A net asset test for a destination club is a straightforward way of measuring the club’s cash and real estate holdings versus its membership deposit obligations. Details on the net asset test and other financial indicators can be found in our Decision Guide to Destination Clubs.

Destination clubs members and industry watchers alike have been keeping a close watch on club resignation lists and financial solvency. The recent bankruptcy of Lusso Collection generated a considerable amount of buzz, and begged no shortage of questions for the remaining destination clubs. It’s a likely relief for members that the industry’s largest club, Exclusive Resorts, is confident moving forward even after trimming 10% of its workforce. “We’ve reduced marketing expenses and corporate overhead, but not our services,” said Exclusive Resorts representative Ian Arthur. “We’ve added over 60 properties this year. We’re moving forward in the business.” Arthur added that despite the economic downturn in the second half of 2008, Exclusive Resorts acquired over 350 new memberships last year.

Reader Feedback

  • From: ER CommentMonday, January, 12, 2009 at 06:58 PM

    If ER is so confident, why don't they actually release their financials unlike some other clubs? Hasn't it been shown that the net asset test is pretty much worthless at predicting financial security?

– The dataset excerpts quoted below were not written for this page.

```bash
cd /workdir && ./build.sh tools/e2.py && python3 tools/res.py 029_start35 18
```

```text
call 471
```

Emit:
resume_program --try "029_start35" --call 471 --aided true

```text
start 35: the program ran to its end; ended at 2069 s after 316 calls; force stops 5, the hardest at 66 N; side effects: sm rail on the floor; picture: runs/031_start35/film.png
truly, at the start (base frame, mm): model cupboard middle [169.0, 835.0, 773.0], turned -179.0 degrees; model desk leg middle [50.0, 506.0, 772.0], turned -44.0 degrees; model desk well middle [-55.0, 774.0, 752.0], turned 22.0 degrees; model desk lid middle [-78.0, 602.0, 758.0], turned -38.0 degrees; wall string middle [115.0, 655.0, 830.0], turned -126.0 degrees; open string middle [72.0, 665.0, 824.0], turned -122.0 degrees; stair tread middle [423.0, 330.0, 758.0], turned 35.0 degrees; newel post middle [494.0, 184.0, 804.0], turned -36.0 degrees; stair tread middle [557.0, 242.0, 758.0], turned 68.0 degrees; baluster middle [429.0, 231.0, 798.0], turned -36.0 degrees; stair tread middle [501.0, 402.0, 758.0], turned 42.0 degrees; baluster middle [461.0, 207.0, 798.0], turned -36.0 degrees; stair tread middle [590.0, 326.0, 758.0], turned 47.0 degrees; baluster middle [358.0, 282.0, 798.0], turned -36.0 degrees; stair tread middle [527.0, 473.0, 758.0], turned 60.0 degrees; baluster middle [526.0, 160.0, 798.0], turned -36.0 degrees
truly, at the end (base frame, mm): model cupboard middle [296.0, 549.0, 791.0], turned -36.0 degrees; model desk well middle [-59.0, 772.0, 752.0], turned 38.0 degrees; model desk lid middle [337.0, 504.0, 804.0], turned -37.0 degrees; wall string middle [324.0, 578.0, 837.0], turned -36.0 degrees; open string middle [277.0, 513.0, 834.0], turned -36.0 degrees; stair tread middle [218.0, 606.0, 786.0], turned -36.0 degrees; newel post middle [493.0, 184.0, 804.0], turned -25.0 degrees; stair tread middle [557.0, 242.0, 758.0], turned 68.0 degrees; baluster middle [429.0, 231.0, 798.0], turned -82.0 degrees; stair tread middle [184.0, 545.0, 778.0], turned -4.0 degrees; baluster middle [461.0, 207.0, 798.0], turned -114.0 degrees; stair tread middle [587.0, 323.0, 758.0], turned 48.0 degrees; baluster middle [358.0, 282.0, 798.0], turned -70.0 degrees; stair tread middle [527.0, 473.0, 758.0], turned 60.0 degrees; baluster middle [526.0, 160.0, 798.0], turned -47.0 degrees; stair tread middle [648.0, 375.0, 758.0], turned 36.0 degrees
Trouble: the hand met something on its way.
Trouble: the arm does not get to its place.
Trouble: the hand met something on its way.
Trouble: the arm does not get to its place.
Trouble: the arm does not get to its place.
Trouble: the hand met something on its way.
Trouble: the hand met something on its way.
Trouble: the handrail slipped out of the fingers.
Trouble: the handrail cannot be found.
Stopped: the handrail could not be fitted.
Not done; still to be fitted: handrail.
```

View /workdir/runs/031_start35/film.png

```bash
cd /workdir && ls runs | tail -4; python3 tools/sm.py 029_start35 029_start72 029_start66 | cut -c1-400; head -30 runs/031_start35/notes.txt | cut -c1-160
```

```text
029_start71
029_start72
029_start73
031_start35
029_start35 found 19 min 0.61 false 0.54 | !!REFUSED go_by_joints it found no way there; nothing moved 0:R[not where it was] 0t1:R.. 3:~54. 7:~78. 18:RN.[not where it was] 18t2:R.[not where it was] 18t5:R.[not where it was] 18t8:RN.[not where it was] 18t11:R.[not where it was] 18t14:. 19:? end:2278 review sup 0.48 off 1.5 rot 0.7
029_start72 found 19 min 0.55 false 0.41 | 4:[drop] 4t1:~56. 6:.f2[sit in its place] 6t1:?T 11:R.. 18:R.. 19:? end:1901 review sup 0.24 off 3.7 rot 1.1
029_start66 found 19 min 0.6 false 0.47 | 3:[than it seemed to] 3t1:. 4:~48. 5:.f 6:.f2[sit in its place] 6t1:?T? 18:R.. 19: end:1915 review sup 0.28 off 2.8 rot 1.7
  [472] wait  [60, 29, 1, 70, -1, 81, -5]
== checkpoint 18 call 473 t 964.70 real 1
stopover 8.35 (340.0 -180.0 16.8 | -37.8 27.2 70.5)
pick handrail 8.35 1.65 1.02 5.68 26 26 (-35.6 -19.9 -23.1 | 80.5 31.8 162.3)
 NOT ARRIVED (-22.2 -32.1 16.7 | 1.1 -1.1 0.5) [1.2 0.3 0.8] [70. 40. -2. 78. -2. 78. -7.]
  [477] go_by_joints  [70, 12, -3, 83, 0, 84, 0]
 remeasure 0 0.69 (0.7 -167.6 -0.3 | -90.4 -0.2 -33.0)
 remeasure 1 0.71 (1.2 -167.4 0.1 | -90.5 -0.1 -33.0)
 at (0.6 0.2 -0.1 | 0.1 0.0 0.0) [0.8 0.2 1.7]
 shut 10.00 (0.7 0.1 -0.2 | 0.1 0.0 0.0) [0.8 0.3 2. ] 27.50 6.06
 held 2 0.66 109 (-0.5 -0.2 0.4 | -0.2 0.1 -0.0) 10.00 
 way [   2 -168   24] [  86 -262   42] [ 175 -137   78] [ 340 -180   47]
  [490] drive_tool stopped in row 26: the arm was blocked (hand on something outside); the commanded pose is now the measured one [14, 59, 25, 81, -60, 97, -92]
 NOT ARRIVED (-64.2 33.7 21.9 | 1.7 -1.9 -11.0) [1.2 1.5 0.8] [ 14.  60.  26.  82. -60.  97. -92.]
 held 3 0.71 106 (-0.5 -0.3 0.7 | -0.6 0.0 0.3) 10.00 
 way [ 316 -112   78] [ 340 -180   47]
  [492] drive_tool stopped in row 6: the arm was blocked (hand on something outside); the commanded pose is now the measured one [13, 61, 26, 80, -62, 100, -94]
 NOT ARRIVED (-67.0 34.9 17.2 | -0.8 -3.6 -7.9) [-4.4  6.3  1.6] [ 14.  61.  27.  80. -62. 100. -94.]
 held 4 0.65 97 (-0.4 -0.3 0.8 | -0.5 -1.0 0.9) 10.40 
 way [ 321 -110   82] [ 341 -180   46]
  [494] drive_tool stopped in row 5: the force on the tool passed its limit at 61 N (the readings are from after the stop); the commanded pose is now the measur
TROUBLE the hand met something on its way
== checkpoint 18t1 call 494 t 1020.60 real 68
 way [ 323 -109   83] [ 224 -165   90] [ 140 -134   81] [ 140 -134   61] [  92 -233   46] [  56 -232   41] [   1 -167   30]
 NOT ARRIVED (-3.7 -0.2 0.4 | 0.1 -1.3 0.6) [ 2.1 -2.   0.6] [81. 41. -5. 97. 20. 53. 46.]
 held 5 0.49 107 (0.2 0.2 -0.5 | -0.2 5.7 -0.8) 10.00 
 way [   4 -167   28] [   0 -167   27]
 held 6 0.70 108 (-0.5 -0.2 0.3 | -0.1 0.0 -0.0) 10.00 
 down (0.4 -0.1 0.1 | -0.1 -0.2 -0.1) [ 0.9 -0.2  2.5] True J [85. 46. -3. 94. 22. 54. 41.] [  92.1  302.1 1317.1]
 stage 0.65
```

  • From: ER MemberWednesday, January, 14, 2009 at 07:50 PM

    What do you suggest instead?

  • From: DC CommentatorThursday, January, 15, 2009 at 05:19 AM

    How about full audited financials, rather than just the information that management wants to share?

  • From: ER Follow upSunday, April, 19, 2009 at 02:40 PM

    I have asked for in depth financials before joining recently and was told NO. I also can not imagine how a quick assessment by CBRE is enough to base this type of reporting on given the current invironment. I expect bad new from ER that will require all members to pony up some cash.